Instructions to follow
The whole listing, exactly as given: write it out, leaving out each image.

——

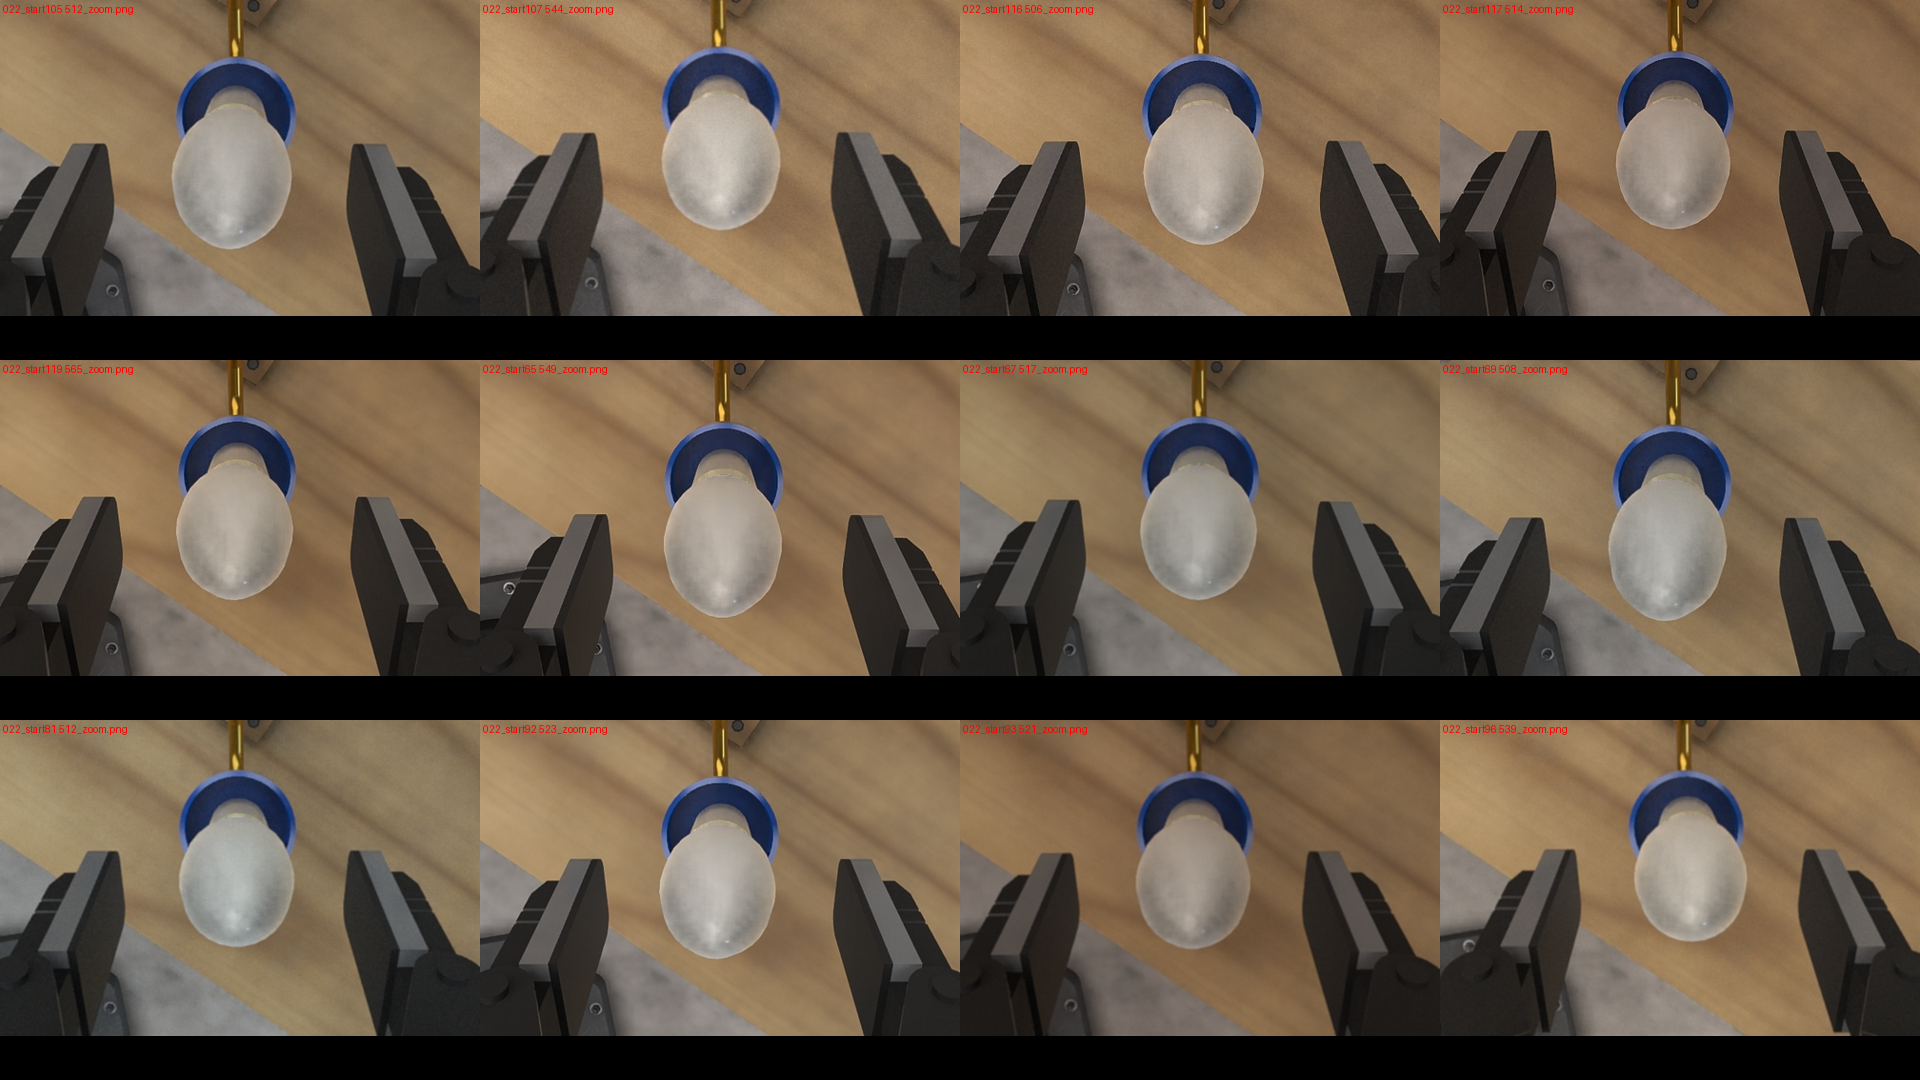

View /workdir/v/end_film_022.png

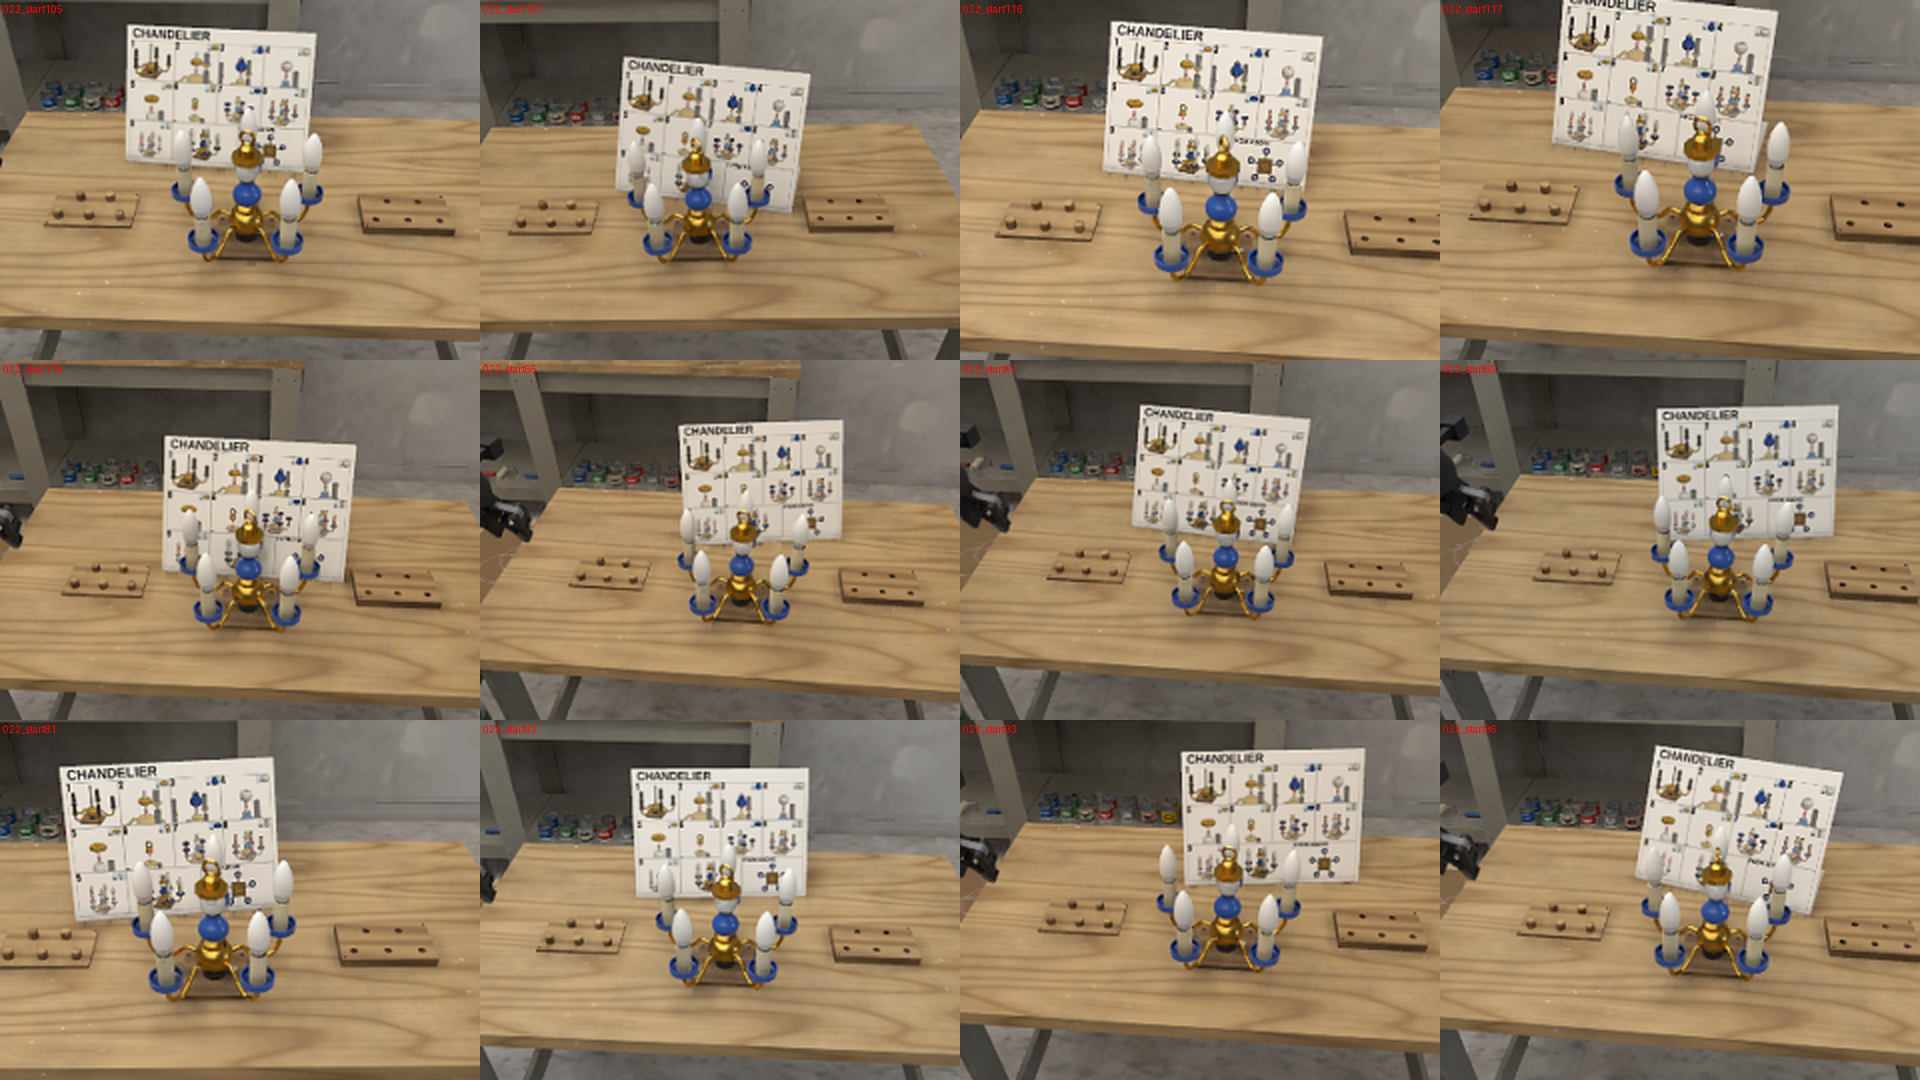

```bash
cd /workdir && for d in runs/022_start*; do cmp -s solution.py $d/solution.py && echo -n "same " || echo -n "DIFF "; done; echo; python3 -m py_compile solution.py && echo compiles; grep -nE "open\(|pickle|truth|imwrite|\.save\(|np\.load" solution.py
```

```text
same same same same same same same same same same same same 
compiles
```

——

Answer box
View /workdir/v/end_film_022.png


```bash
cd /workdir && for d in runs/022_start*; do cmp -s solution.py $d/solution.py && echo -n "same " || echo -n "DIFF "; done; echo; python3 -m py_compile solution.py && echo compiles; grep -nE "open\(|pickle|truth|imwrite|\.save\(|np\.load" solution.py
```

```text
same same same same same same same same same same same same 
compiles
```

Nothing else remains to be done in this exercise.